Dans la nuit du 23 au 24 août 1914, alors que les troupes allemandes s'approchent de Lille, le conservateur, Émile Théodore, fait décrocher les tableaux pour les mettre à l’abri dans les sous-sols du musée. Le 10 septembre, les risques de bombardement semblent écartés et les tableaux et objets d’art sont réinstallés. Mais le 4 octobre, Lille est sous les bombes, et, jusqu'au 13 octobre, les pièces sont de nouveau mises à l'abri au sous-sol. Au cours de ces bombardements, le palais des beaux-arts a été touché par plus de soixante-dix projectiles. Les toitures et les doubles plafonds vitrés sont détruits et leurs décombres jonchent les salles du premier étage.

Le 16 juin 1915, alors qu’une partie des dégâts est réparée avec des matériaux de fortune, la Kommandantur ordonne à Émile Théodore d’ouvrir le musée aux soldats allemands. Trois salles où sont regroupées des œuvres mineures ou abimées par les bombardements sont rouvertes. A partir de cette époque, la police militaire allemande occupe le Palais des beaux-arts.

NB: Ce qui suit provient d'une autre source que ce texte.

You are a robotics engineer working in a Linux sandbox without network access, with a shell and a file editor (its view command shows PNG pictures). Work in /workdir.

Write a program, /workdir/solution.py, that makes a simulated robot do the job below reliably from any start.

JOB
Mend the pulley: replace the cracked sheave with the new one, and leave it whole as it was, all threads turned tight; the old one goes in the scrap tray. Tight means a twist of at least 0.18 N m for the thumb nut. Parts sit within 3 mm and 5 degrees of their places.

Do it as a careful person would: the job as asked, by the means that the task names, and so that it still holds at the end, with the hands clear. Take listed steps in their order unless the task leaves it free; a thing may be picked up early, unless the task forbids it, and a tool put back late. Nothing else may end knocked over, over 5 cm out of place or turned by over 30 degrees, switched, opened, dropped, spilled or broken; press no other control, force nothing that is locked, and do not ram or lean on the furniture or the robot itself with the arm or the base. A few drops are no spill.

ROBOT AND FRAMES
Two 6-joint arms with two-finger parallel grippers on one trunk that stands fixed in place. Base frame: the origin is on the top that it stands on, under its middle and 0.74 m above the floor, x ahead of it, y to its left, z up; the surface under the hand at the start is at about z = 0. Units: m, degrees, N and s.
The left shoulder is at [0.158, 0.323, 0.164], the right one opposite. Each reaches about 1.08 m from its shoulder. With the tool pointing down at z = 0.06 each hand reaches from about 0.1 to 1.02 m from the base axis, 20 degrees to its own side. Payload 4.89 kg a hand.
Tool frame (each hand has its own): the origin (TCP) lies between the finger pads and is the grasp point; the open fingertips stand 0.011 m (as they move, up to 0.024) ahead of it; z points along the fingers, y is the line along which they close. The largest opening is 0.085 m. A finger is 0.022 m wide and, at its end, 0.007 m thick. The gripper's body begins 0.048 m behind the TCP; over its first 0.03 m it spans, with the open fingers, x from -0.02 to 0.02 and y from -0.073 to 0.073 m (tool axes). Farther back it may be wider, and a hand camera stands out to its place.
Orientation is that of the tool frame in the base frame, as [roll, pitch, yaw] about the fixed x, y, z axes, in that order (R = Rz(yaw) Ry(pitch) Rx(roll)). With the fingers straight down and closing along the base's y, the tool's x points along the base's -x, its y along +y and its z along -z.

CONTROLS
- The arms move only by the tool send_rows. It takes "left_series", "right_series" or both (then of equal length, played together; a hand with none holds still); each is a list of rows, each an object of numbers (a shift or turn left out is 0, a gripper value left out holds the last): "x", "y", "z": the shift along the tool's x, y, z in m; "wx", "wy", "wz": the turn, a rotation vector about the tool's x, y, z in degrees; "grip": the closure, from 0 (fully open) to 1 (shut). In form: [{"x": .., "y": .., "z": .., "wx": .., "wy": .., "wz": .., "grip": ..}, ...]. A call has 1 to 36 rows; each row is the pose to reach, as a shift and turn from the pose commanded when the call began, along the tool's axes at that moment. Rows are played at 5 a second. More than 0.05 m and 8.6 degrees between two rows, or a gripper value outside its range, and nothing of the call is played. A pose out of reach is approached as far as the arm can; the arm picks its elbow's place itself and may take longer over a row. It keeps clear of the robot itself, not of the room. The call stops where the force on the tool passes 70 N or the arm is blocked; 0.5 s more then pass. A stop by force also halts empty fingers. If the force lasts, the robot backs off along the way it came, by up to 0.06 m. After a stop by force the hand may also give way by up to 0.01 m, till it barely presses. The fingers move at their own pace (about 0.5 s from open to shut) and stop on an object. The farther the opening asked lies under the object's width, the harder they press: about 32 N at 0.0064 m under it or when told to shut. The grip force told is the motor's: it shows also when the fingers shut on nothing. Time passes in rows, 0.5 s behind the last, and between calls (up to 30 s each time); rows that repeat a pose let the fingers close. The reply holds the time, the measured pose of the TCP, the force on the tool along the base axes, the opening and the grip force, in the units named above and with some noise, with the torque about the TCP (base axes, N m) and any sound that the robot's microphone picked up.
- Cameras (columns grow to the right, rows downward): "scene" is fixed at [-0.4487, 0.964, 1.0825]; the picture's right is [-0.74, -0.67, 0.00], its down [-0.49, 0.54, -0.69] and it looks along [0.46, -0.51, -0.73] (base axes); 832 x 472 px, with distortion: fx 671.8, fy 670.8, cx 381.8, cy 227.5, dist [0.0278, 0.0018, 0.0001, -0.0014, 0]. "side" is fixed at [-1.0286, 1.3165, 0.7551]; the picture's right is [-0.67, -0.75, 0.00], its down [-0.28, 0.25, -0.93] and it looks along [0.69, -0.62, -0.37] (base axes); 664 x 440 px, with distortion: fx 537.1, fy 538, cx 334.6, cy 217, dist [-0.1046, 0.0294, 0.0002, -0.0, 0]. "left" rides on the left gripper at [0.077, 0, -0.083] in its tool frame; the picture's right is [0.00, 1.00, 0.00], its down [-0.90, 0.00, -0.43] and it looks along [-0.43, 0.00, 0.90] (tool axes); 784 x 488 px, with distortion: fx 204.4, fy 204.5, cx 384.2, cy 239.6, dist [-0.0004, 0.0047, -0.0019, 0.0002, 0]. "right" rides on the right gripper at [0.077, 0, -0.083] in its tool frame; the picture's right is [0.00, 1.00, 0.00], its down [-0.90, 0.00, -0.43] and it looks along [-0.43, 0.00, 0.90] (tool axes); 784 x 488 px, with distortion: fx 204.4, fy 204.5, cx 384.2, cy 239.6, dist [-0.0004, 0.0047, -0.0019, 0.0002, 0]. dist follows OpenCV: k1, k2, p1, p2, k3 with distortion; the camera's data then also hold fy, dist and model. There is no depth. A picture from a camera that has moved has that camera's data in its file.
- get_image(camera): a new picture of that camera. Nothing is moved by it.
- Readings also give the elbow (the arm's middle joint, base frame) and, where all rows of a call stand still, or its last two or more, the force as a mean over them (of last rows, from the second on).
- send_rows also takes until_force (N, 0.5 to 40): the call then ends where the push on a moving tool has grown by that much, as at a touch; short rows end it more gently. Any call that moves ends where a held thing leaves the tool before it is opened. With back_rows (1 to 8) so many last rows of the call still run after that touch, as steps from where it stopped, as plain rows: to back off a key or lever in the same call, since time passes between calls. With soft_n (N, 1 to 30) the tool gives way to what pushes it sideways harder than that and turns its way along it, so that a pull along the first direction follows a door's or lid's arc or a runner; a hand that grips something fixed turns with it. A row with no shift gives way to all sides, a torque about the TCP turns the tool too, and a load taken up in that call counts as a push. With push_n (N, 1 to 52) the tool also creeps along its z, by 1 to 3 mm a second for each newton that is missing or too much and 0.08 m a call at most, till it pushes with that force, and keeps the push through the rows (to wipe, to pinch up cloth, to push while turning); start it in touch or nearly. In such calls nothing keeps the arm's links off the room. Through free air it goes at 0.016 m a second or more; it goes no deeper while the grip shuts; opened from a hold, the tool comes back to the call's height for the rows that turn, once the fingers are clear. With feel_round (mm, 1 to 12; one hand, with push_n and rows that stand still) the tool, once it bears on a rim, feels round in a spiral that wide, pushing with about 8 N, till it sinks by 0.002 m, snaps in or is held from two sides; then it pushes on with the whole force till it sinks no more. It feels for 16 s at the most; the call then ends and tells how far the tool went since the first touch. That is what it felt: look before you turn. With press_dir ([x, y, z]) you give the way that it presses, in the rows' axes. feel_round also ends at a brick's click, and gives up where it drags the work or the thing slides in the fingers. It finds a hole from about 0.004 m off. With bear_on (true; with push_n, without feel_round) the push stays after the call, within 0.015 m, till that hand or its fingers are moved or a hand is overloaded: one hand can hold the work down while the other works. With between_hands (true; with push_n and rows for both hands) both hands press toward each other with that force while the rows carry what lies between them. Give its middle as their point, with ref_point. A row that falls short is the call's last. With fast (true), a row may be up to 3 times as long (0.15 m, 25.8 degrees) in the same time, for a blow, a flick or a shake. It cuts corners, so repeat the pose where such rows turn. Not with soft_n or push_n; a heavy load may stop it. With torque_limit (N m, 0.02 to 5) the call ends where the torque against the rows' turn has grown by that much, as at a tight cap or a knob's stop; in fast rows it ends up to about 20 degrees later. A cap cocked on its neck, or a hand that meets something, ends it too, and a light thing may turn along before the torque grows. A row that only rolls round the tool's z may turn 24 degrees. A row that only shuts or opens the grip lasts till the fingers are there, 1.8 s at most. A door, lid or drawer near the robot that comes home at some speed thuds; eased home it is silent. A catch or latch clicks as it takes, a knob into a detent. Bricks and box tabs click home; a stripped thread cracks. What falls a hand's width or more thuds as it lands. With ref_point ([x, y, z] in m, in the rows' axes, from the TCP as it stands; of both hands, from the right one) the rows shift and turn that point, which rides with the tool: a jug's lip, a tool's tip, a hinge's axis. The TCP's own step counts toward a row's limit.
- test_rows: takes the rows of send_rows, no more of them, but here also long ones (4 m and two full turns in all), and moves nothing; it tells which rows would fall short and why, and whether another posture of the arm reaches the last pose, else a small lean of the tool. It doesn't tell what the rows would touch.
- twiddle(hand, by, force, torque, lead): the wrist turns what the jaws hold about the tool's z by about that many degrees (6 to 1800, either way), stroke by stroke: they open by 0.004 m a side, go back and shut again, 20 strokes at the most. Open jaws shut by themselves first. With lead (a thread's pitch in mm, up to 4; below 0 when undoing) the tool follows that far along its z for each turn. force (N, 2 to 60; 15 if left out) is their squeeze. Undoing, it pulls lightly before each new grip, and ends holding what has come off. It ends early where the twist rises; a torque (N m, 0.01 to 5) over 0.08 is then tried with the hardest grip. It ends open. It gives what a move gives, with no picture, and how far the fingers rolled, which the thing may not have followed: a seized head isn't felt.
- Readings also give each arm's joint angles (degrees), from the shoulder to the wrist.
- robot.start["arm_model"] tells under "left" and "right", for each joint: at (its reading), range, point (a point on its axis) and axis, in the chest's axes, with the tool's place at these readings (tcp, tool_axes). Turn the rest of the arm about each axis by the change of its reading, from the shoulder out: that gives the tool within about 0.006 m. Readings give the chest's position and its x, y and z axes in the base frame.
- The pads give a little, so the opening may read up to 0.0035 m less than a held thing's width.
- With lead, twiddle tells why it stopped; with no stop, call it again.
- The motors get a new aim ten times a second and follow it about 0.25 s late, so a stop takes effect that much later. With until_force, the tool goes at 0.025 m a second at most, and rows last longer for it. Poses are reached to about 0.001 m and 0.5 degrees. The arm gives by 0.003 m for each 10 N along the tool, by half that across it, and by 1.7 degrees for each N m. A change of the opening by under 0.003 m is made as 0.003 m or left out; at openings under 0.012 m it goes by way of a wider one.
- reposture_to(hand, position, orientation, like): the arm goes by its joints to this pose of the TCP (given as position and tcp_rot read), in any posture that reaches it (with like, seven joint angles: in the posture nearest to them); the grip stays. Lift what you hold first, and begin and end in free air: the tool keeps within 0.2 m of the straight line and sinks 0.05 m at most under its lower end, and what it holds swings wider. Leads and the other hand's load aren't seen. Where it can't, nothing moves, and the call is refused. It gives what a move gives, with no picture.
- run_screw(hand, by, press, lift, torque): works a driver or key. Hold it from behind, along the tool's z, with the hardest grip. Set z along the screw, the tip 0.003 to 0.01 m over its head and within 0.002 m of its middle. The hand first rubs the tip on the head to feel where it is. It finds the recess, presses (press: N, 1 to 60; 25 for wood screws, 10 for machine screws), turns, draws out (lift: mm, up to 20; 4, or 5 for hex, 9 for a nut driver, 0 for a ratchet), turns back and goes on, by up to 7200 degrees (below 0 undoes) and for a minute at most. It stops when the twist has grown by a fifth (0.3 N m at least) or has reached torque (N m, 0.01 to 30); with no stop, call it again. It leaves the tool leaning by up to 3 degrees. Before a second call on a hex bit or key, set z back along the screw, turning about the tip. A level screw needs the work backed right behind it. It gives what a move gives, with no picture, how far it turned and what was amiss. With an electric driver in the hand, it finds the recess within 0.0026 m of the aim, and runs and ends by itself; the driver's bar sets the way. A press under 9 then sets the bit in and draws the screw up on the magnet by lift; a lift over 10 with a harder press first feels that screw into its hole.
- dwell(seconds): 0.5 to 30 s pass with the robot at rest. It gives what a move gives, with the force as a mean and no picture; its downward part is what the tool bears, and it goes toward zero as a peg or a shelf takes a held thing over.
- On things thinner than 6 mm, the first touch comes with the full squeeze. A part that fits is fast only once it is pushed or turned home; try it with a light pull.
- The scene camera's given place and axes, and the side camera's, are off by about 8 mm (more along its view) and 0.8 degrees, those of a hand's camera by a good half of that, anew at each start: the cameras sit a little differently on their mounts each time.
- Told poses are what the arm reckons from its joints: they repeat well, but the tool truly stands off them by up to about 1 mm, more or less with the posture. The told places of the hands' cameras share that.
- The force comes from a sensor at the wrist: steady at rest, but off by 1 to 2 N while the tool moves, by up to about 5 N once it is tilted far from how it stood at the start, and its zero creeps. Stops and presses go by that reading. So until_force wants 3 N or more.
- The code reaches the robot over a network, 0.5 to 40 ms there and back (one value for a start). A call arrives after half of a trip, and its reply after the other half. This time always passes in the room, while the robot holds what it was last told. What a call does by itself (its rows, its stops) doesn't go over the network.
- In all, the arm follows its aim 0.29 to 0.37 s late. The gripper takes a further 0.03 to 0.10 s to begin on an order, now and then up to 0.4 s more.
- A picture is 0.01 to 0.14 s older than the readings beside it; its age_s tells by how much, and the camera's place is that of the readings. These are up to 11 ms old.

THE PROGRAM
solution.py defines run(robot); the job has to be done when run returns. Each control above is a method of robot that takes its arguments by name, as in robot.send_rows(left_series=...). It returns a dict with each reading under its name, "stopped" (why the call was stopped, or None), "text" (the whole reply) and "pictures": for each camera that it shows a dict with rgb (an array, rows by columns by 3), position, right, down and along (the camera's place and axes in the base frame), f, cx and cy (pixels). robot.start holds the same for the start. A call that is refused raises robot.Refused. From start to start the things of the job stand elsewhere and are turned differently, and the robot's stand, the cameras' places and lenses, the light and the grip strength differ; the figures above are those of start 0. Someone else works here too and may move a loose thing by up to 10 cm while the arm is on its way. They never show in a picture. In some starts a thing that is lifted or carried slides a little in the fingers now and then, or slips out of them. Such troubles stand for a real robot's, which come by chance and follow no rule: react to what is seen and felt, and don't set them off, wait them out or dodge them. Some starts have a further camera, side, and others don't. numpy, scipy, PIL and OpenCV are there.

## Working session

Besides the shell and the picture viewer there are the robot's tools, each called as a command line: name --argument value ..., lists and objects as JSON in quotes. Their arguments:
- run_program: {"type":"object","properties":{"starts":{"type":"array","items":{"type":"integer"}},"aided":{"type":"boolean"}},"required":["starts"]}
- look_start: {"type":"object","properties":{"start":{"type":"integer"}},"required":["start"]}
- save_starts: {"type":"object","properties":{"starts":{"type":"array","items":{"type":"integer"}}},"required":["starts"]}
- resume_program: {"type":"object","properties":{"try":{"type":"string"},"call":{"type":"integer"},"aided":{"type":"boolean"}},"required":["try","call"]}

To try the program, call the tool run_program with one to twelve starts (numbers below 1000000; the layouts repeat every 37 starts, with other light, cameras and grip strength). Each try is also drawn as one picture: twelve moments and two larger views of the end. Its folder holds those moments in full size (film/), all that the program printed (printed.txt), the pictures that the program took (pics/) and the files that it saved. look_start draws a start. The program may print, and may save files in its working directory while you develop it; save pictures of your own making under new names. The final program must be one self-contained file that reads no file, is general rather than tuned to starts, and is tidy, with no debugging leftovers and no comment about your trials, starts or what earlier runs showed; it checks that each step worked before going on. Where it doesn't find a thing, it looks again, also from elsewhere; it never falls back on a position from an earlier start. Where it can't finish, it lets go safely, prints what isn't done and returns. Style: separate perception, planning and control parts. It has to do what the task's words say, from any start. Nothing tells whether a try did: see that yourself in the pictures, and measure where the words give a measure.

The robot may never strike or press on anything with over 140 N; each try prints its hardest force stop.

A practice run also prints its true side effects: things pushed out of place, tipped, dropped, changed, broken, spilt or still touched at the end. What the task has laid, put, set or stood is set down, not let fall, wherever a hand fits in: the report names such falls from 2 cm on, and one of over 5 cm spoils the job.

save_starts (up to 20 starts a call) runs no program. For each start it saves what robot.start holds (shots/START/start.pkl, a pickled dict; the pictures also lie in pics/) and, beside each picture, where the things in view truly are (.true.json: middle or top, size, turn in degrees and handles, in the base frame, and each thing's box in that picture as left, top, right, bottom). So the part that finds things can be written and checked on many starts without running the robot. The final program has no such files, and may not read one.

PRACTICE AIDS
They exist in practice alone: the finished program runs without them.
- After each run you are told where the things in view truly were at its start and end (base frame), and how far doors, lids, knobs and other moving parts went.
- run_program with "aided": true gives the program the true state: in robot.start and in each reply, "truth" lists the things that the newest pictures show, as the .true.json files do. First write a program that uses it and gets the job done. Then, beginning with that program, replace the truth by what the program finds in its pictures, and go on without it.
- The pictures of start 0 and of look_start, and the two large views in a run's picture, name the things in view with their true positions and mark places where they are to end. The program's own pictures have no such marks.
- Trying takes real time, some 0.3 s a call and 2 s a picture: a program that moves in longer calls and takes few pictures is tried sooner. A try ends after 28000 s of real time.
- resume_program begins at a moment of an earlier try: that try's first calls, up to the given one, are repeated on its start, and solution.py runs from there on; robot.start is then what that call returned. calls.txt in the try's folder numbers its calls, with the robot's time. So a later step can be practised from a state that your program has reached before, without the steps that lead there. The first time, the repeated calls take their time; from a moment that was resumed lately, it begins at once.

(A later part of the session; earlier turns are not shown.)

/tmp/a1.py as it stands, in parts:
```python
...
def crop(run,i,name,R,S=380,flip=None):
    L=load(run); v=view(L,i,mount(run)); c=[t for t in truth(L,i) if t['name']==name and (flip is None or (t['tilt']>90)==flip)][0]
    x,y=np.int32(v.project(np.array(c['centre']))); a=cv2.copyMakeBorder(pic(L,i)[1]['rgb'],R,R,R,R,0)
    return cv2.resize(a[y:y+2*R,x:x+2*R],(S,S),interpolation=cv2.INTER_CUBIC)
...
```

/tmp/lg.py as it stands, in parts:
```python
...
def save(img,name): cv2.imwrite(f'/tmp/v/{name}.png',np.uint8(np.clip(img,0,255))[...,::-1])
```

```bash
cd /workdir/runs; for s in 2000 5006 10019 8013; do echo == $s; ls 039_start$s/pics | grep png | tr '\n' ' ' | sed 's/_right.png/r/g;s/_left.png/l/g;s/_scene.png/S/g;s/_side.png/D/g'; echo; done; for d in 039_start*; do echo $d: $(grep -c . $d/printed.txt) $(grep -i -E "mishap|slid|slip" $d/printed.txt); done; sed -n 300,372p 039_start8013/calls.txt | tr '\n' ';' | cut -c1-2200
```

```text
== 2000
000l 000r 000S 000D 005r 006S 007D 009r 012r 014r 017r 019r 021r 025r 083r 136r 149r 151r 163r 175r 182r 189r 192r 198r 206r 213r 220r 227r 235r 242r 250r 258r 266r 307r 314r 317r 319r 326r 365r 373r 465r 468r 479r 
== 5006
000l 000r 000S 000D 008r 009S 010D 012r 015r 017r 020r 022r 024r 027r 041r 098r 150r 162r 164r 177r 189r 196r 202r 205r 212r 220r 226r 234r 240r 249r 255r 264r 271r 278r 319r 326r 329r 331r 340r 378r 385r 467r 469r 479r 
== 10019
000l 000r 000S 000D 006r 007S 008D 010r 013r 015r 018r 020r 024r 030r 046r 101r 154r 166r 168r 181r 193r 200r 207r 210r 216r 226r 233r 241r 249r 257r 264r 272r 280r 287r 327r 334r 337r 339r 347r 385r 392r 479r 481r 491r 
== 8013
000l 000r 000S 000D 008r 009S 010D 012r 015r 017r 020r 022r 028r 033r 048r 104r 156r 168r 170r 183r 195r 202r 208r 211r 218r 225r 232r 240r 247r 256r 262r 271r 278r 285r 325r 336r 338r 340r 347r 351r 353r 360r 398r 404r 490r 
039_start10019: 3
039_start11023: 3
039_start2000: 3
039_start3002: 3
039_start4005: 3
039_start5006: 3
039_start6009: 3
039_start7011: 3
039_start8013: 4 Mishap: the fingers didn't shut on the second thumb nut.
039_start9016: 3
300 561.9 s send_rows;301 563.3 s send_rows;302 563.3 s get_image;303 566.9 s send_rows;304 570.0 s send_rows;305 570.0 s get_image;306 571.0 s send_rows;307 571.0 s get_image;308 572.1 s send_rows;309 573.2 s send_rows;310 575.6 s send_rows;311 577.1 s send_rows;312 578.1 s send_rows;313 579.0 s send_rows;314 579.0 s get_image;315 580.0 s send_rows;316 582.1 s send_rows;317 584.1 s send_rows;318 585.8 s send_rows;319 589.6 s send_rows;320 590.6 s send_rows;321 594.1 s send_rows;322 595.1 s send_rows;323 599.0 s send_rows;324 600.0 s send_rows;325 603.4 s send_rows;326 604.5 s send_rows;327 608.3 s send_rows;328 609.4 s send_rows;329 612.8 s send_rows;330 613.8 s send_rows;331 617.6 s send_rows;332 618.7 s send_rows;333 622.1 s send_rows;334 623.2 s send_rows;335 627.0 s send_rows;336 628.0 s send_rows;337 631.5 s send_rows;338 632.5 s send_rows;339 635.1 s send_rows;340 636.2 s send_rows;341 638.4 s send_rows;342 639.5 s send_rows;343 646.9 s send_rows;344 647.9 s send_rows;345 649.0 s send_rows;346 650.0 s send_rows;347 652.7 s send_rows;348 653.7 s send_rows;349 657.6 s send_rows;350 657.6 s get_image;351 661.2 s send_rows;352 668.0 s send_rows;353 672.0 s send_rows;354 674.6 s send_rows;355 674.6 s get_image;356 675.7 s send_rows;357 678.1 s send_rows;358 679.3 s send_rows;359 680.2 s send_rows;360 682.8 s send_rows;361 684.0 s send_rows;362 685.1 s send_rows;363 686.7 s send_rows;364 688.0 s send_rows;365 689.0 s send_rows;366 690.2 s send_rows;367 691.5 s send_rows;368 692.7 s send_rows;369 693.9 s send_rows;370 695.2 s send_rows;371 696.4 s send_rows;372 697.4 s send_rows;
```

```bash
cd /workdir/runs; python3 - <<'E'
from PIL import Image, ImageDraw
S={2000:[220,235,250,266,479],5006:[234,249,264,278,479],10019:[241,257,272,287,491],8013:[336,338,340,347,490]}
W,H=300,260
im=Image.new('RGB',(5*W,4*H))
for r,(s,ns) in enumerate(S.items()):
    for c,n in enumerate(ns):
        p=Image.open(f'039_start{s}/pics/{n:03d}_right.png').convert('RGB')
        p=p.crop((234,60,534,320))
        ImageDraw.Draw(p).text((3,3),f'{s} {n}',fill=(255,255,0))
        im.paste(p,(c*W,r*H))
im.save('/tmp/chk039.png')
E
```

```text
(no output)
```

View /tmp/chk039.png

Dans la nuit du 10 au 11 janvier 1916, l'explosion du dépôt de munition des dix-huit ponts, dans le quartier de Moulins, souffle les fenêtres et les toitures provisoires du musée. Les collections sortent toutefois indemnes de ce désastre.

Le 25 mars 1917, Theodor Demmler, responsable du Kunstschutz, informe l’équipe municipale du transfert imminent des collections lilloises à Valenciennes. Depuis peu, les forces allemandes y ont installé un « dépôt central » où sont regroupées les œuvres du Nord de la France occupée. Malgré les protestations d’Émile Théodore, les collections commencent à être décrochées et le 19 mai, 18 tableaux et 1550 dessins sont enlevés. Émile Théodore dresse un inventaire détaillé des œuvres qui quittent le musée : ce sont plus de 2000 d’entre elles, transportées dans 14 convois, qui rejoignent Valenciennes entre mai 1917 et octobre 1918.

En mai 1918, une exposition intitulée Geborgene Kunstwerke aus dem besetzten Nordfrankreich, qui présente les plus belles pièces des collections publiques et privées de Valenciennes, Cambrai, Lille, Douai, Laon et La Fère regroupées à Valenciennes par les Allemands, est installée au musée des Beaux-arts de Valenciennes.

En Octobre 1918, sentant la débâcle arriver, les Allemands transfèrent les œuvres conservées au musée des Beaux-arts de Valenciennes vers Bruxelles[1].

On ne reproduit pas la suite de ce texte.